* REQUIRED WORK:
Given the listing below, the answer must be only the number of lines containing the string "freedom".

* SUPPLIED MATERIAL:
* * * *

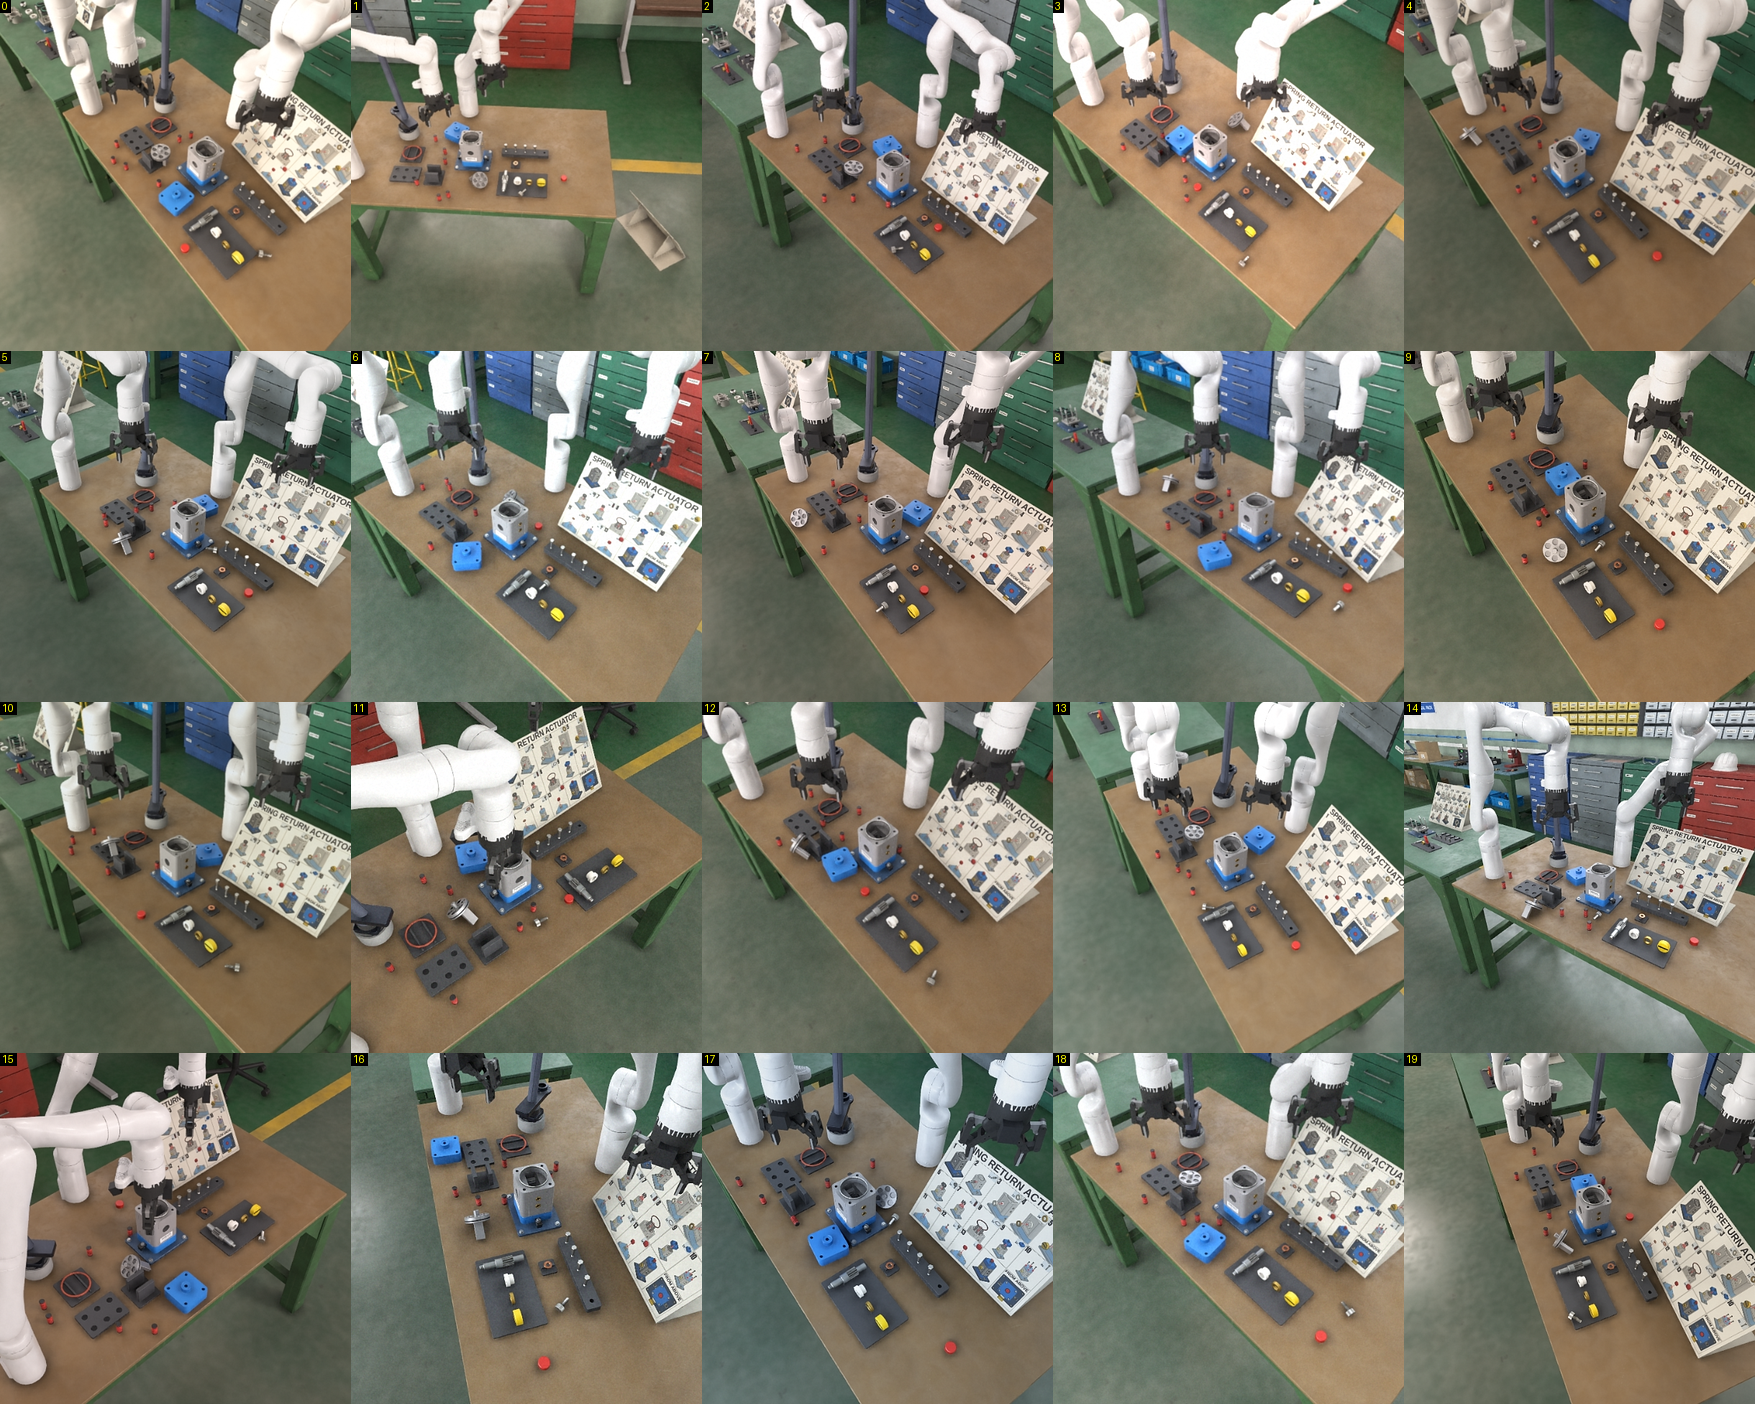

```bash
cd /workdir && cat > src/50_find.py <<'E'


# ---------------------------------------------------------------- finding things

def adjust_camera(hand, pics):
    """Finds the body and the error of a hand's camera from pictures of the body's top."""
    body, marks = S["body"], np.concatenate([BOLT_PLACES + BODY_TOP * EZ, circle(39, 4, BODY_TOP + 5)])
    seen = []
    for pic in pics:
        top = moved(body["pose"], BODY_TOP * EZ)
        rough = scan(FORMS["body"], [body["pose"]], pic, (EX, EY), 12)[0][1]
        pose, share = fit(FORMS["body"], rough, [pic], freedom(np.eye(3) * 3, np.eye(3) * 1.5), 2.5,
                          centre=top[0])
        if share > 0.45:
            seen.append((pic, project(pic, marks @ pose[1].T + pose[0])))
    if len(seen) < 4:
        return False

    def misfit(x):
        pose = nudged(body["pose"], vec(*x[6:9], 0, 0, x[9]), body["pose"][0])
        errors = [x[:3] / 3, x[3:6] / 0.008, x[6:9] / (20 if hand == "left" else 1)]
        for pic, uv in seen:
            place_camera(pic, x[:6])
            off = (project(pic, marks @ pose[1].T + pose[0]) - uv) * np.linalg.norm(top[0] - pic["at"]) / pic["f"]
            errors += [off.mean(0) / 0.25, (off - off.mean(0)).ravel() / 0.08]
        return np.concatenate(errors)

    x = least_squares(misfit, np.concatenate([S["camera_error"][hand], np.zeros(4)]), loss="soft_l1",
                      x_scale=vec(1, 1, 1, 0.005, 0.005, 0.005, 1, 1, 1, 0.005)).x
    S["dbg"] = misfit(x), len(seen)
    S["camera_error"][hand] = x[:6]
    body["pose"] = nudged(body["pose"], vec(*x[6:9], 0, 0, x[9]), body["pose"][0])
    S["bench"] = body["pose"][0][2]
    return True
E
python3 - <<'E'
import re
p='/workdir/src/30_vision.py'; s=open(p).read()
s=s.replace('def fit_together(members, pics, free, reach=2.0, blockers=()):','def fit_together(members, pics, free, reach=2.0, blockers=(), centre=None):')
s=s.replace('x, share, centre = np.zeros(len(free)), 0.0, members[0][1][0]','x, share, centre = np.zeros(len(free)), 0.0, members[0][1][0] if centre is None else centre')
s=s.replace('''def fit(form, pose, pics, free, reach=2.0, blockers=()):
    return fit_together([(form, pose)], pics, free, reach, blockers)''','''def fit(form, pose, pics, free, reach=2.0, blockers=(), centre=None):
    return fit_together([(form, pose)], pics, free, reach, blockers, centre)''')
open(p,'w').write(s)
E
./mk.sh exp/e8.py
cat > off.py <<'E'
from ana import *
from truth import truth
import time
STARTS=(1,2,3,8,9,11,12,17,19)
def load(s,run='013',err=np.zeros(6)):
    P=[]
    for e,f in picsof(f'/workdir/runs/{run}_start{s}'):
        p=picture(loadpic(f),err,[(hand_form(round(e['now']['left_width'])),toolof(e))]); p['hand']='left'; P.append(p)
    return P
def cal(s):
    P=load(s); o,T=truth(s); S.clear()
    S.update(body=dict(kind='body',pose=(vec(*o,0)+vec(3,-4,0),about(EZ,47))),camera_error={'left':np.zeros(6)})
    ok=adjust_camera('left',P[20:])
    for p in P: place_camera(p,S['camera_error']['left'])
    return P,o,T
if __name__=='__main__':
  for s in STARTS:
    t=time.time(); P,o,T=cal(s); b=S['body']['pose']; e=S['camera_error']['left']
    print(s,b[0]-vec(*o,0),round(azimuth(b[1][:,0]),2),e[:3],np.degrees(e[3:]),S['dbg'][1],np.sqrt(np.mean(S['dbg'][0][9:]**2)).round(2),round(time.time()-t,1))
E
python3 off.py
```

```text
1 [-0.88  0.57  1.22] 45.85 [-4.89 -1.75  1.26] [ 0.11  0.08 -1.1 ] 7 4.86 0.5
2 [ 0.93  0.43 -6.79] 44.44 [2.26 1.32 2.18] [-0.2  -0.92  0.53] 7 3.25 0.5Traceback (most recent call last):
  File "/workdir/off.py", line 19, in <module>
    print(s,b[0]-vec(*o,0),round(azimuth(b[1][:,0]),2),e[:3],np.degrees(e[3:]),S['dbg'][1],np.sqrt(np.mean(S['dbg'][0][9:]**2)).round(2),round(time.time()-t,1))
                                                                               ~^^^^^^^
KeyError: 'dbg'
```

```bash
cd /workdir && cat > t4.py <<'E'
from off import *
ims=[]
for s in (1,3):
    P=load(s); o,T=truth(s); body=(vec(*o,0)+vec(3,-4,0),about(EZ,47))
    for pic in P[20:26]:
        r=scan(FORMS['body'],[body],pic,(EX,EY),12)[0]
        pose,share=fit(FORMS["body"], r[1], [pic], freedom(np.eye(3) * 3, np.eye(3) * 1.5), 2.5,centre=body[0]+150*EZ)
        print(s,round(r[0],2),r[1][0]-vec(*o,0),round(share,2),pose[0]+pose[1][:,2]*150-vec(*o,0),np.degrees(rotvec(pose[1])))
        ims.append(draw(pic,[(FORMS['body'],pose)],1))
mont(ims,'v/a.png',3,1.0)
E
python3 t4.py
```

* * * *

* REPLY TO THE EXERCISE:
2